Javier Vazquez is the luckiest man in baseball right now, and he probably doesn't even know it.
Imagine a World Series where Bad A.J. shows up instead of Good A.J. in Game Two, or Johnny Damon is thrown out trying to take that extra base in Game Five, or Hideki Matsui rides the pine with a bum knee in Game Six.
Had the Baseball Gods seen things differently, the Yankees may have entered a new decade riding the same ghost train that departed the Bronx in October 2004.
While Vazquez wasn't the conductor of that grim locomotive six years ago, it's hard to argue he wasn't a main member of the crew. It was Vazquez whose first pitch essentially finished off the Yankees on 10/20, a meatball that Damon (the Homeless Jesus version) lifted into the right field seats for a backbreaking grand slam.
The pitch set in motion a chain of events that led to the Yankees foolishly giving up on the then 28-year-old right-hander. (See: Move, Panic ) He was shipped off as part of the Randy Johnson deal, assumedly never to be seen again.
Now he's back, asked to be the No. 4 starter on a loaded Yankees team coming off a World Series title. I doubt Vazquez thinks about, or even realizes, how his return would be different had the Yankees still been shackled to the '04 ALCS.
Luckily, the events of last fall finally moved the franchise out of that valley. Vazquez will have to endure some beat writer copy about Game Seven before his first start against the Red Sox, but that will likely be it.
Vazquez, like the Yankees, begins 2010 with a blank slate.
The trade for Vazquez was undoubtedly Brian Cashman's finest move of the offseason. Due to an absurd postseason schedule loaded with off days, the Yankees were able to navigate through three rounds of the '09 playoffs without a No. 4 starter. They got away with it, but it was clear that more depth was necessary moving forward.
Enter Vazquez. Now 33, he's coming off arguably the best season of his career. The right-hander went 15-10 with a 2.87 ERA for the Braves in '09, striking out 238 in 219.1 innings. Those are ace numbers from a guy the Yankees will ask to shoulder far less weight than in 2004.
It'd be unfair to ask Vazquez to match his statistical production of a year ago. Pitching at Turner Field in the offensively inferior NL East, Vazquez was a big fish in a small pond. How he adjusts in the "AL Beast" will be a major subplot of the Yankees' season.
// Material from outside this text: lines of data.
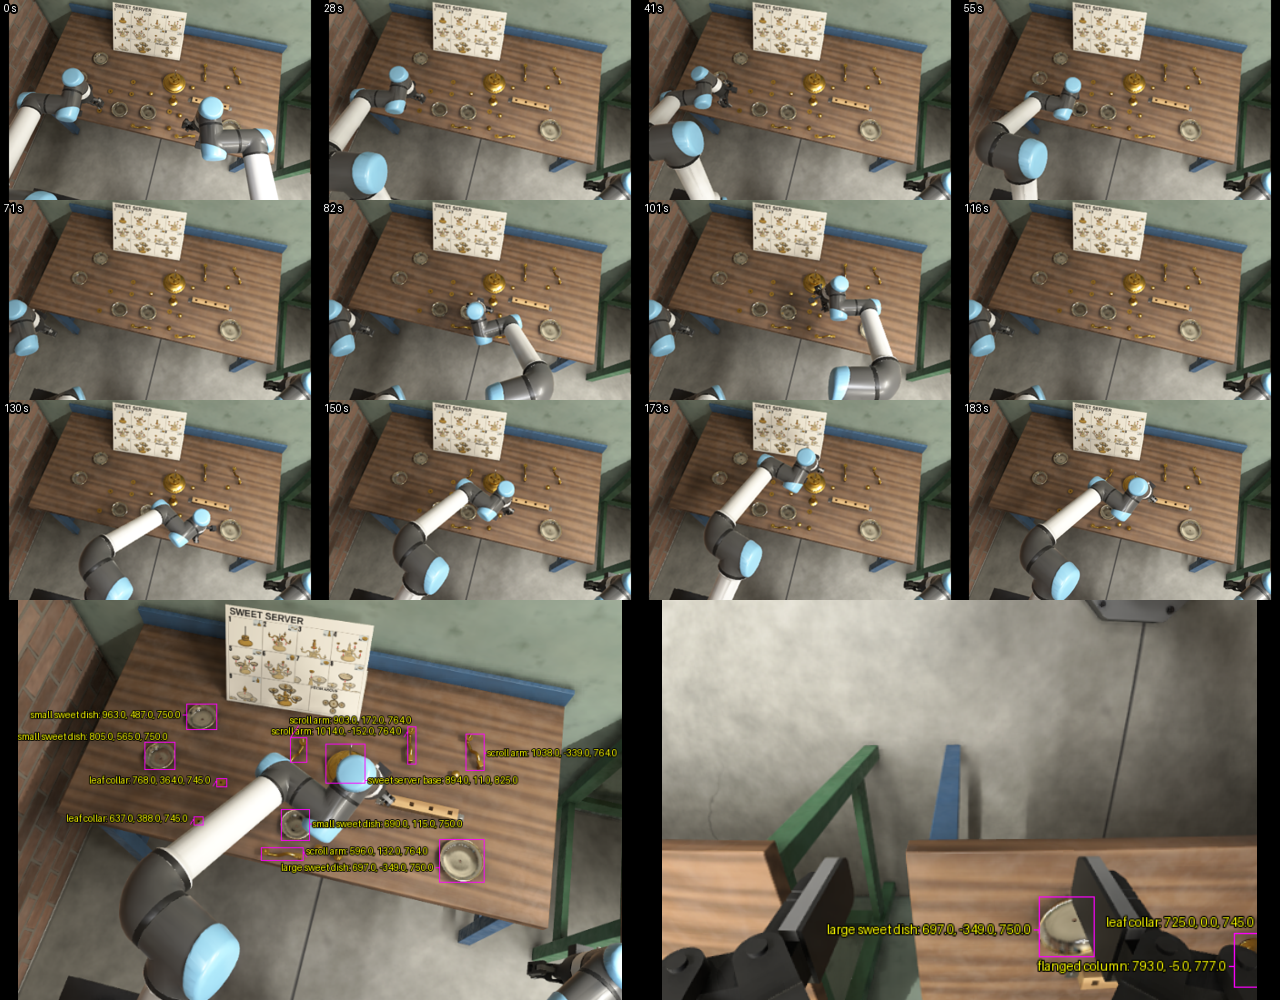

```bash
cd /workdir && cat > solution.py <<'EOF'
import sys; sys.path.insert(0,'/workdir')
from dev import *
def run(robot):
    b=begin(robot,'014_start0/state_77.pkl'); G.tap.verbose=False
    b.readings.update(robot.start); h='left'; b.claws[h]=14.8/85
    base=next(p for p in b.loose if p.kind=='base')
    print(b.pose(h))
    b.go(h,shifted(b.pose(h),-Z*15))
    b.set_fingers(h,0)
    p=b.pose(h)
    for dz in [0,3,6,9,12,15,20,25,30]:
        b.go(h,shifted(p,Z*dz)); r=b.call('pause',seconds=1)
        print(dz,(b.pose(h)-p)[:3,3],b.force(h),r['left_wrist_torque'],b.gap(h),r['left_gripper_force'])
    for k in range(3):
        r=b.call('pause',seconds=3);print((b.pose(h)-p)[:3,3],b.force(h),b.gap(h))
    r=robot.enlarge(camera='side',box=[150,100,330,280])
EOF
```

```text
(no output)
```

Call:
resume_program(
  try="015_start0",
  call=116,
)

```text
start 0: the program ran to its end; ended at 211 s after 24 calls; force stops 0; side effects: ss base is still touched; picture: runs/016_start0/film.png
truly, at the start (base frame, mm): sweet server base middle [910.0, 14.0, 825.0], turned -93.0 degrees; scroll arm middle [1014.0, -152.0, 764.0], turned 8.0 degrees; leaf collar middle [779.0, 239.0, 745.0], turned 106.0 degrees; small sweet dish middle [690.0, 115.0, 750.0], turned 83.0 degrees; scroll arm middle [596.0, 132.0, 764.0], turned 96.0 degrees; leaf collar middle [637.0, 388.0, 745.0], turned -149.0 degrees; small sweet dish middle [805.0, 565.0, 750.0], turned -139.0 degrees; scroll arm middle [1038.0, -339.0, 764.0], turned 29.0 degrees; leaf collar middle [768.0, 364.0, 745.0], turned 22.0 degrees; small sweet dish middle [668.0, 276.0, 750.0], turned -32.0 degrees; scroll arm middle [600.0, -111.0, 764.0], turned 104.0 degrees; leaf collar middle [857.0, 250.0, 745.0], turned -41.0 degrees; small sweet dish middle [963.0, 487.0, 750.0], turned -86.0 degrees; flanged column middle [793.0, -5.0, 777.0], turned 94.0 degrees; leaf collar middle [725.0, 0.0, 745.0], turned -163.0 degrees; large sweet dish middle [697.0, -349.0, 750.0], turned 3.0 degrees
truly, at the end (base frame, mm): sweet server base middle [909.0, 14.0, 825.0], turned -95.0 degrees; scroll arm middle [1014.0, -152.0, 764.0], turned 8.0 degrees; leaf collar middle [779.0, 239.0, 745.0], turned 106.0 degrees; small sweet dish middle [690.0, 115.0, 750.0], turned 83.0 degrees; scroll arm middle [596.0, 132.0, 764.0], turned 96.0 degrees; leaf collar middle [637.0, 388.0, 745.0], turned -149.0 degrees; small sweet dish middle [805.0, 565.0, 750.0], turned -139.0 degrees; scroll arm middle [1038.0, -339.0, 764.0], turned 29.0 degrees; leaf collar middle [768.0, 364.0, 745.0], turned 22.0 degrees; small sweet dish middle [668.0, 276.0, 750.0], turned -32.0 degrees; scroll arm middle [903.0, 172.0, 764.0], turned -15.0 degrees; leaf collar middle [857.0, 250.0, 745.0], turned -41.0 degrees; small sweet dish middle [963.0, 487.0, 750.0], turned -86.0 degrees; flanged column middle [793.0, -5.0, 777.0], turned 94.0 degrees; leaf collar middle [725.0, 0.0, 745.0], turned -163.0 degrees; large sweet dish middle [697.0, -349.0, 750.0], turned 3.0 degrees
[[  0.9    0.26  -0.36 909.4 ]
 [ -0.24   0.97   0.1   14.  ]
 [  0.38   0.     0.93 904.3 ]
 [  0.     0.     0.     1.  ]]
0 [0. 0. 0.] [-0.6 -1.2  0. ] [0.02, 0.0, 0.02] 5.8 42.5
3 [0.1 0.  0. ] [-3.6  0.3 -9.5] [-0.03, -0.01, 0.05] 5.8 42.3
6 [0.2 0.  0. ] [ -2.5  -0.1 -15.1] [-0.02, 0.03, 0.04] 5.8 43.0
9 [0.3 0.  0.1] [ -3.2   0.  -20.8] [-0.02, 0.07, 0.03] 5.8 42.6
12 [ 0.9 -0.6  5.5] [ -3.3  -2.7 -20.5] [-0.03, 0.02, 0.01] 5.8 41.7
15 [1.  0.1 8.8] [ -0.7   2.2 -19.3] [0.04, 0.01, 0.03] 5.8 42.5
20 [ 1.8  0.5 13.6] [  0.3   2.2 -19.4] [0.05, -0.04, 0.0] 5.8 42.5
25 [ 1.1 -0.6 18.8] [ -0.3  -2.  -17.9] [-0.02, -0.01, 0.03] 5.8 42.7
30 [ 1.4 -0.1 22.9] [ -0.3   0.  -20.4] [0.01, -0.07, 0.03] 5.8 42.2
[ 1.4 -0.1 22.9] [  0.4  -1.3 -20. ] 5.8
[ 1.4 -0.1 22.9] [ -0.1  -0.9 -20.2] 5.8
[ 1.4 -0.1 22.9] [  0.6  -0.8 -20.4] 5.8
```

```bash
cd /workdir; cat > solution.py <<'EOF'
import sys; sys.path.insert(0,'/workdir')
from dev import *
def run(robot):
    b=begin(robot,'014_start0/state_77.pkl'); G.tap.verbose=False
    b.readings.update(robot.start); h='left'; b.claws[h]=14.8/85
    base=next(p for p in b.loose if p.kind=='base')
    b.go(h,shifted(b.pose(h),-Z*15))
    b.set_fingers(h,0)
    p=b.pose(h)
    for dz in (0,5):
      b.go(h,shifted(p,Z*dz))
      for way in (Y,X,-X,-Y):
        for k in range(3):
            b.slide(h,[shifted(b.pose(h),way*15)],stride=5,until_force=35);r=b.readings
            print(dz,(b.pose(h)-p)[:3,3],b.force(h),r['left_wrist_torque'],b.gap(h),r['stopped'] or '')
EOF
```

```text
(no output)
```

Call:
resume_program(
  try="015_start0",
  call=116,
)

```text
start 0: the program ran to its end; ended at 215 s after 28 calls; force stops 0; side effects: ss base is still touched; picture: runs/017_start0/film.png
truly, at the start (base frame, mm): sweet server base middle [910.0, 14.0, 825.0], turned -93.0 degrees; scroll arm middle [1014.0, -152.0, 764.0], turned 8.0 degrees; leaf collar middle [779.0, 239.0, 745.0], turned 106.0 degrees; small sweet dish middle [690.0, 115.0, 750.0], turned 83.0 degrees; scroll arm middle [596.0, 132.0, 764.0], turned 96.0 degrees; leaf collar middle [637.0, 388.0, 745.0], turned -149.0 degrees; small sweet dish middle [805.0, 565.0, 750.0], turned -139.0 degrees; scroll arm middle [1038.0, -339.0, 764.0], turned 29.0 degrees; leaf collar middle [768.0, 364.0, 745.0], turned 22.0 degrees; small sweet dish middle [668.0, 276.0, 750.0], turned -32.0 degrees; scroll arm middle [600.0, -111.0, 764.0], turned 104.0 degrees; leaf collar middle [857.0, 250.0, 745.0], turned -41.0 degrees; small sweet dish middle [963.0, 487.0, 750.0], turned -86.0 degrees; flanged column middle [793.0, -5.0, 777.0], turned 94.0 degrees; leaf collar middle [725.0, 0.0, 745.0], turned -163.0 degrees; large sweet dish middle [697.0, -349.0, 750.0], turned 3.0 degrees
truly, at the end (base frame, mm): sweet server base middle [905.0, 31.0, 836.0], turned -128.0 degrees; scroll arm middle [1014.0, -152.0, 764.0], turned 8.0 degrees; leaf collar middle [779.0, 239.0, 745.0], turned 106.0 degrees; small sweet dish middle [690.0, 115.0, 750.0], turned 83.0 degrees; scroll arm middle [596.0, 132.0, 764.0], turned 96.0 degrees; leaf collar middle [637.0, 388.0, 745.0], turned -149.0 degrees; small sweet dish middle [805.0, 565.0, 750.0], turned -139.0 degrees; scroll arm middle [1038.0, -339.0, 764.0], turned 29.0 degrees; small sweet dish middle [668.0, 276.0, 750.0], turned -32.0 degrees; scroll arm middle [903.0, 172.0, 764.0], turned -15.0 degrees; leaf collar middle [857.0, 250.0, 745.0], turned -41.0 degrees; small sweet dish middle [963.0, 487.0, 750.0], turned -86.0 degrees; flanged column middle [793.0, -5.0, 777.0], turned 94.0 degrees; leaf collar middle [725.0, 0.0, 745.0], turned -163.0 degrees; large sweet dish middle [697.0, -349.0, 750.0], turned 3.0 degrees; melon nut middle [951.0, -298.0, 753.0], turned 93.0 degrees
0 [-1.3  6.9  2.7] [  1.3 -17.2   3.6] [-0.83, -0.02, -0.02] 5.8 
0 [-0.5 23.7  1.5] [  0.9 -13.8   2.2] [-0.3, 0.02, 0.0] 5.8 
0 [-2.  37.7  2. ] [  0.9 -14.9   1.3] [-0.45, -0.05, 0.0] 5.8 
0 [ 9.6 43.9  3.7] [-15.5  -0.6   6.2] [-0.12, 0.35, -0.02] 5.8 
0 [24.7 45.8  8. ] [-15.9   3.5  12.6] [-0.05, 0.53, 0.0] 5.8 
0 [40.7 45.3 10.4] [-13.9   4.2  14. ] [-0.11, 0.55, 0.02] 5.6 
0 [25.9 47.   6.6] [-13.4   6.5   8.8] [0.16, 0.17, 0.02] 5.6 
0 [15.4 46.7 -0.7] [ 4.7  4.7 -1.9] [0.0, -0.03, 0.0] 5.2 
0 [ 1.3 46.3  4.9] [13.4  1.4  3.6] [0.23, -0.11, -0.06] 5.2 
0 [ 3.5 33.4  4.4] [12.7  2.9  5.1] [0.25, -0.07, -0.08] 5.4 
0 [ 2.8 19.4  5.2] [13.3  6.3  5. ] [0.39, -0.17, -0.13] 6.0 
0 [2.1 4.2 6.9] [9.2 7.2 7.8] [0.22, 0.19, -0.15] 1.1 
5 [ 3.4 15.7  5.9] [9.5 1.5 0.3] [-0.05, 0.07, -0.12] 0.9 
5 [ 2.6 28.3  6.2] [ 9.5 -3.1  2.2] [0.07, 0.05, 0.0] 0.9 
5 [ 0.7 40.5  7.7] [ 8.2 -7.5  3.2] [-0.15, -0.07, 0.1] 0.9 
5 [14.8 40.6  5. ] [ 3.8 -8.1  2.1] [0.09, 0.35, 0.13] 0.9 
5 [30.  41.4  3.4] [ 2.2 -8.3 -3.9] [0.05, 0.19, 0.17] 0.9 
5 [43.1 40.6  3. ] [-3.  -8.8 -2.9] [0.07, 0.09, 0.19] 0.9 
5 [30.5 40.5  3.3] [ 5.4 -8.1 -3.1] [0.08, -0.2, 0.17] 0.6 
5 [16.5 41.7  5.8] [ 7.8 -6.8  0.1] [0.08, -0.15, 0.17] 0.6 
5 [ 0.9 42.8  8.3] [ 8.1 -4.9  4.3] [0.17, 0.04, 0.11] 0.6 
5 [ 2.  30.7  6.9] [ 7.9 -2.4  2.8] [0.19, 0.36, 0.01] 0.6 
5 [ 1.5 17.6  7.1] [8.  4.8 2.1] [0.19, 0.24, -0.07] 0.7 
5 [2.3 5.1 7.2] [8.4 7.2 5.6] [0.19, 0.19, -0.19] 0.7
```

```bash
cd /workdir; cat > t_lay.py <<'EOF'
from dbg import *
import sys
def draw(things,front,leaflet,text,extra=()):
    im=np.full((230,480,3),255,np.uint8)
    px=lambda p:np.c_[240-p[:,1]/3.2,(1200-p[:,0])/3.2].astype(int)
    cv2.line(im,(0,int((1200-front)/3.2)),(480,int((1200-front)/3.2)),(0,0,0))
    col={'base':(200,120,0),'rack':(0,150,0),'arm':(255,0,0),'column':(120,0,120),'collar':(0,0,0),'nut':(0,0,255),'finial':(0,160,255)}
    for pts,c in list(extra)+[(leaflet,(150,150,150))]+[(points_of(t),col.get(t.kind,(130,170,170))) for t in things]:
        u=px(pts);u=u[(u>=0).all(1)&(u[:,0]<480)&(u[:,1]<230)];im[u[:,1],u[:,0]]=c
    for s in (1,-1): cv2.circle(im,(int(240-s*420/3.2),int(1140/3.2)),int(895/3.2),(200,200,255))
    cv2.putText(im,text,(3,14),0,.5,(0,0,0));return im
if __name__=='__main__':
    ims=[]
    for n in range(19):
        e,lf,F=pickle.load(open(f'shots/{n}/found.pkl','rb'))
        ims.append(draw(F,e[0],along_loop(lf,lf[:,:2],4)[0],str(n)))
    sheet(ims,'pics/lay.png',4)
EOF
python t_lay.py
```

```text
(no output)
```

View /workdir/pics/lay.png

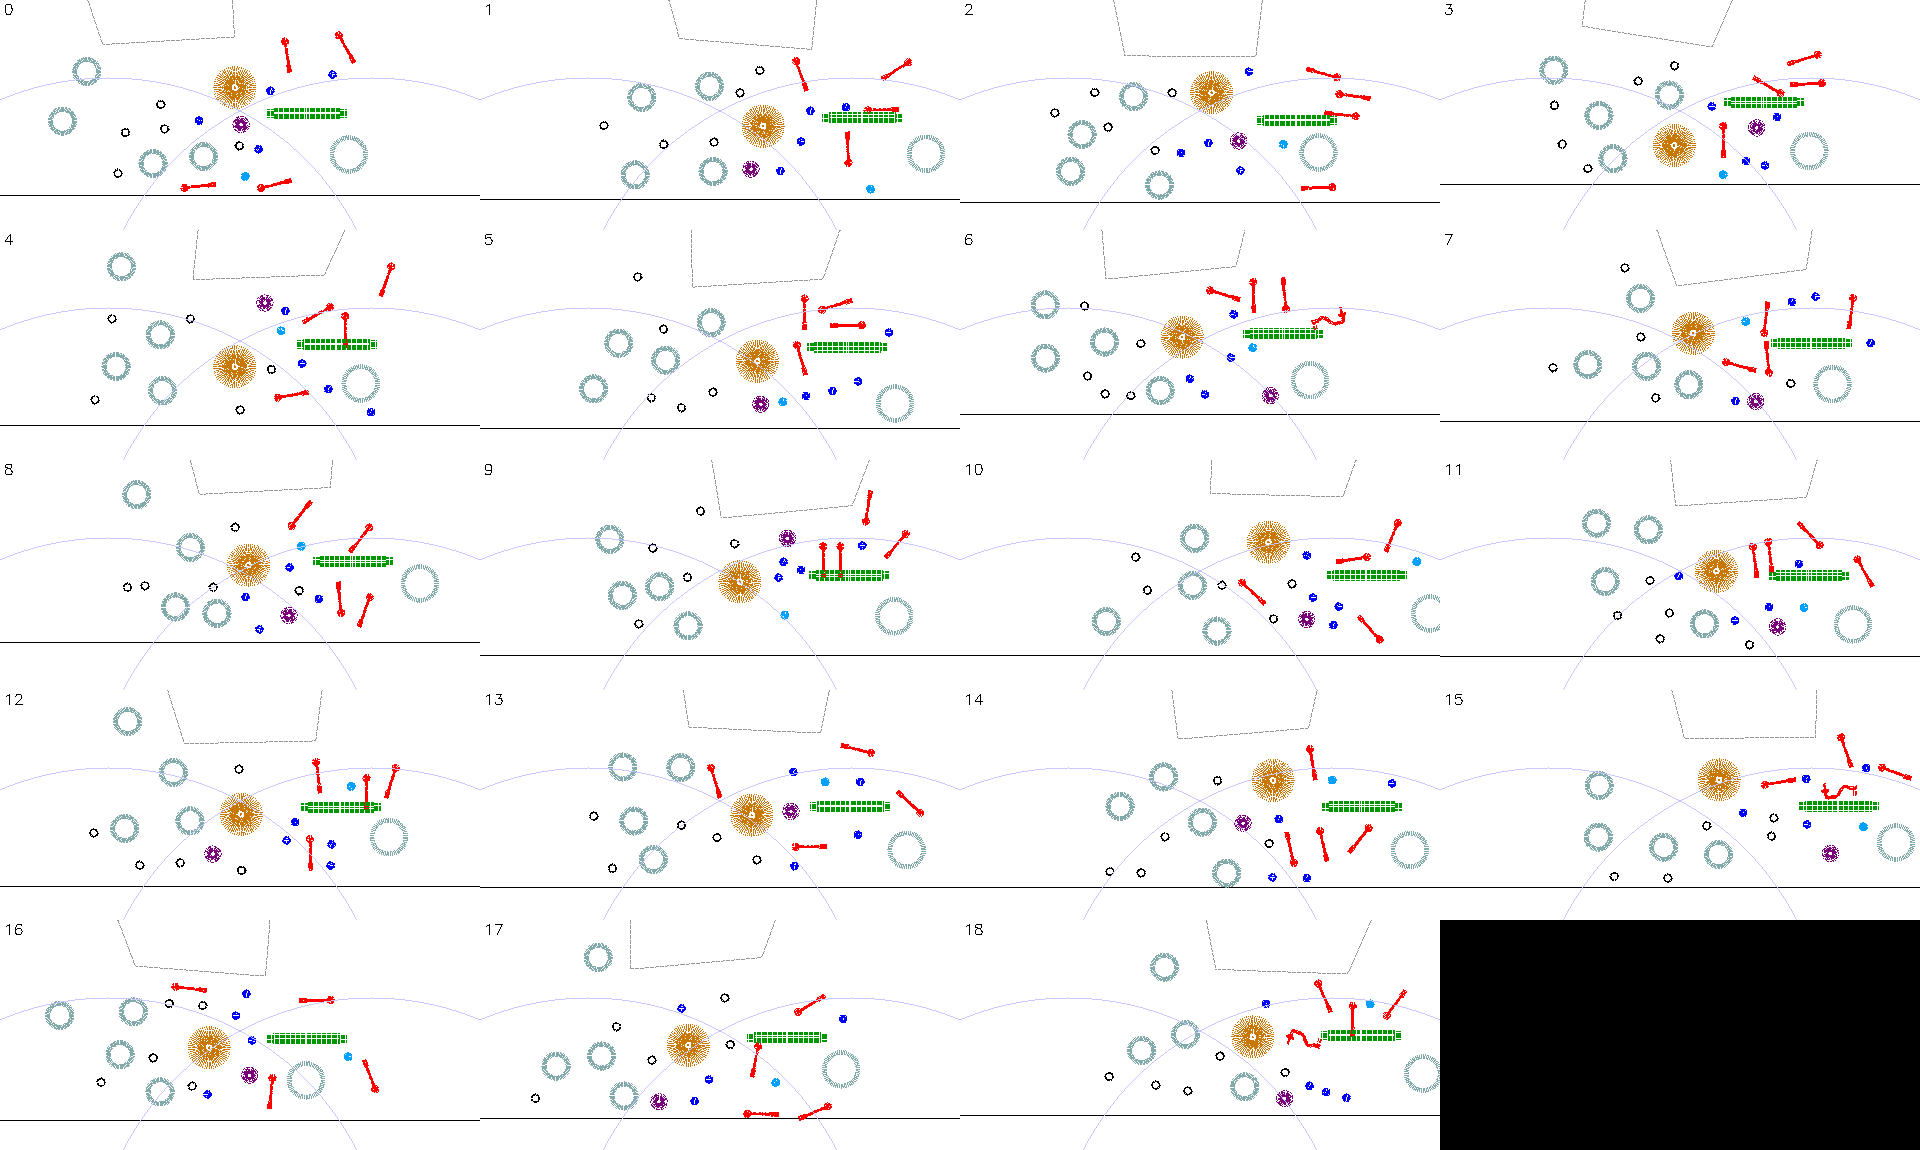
Vazquez made his spring training debut on Monday against the Phillies, striking out four over two strong innings. The sole damage came on a home run—a first-pitch home run—by Jimmy Rollins.
It was impossible to block out the déjà vu of the occurrence. But Vazquez and the Yankees have moved on from 2004. The scar is still there, but the pain has begun to fade from memory.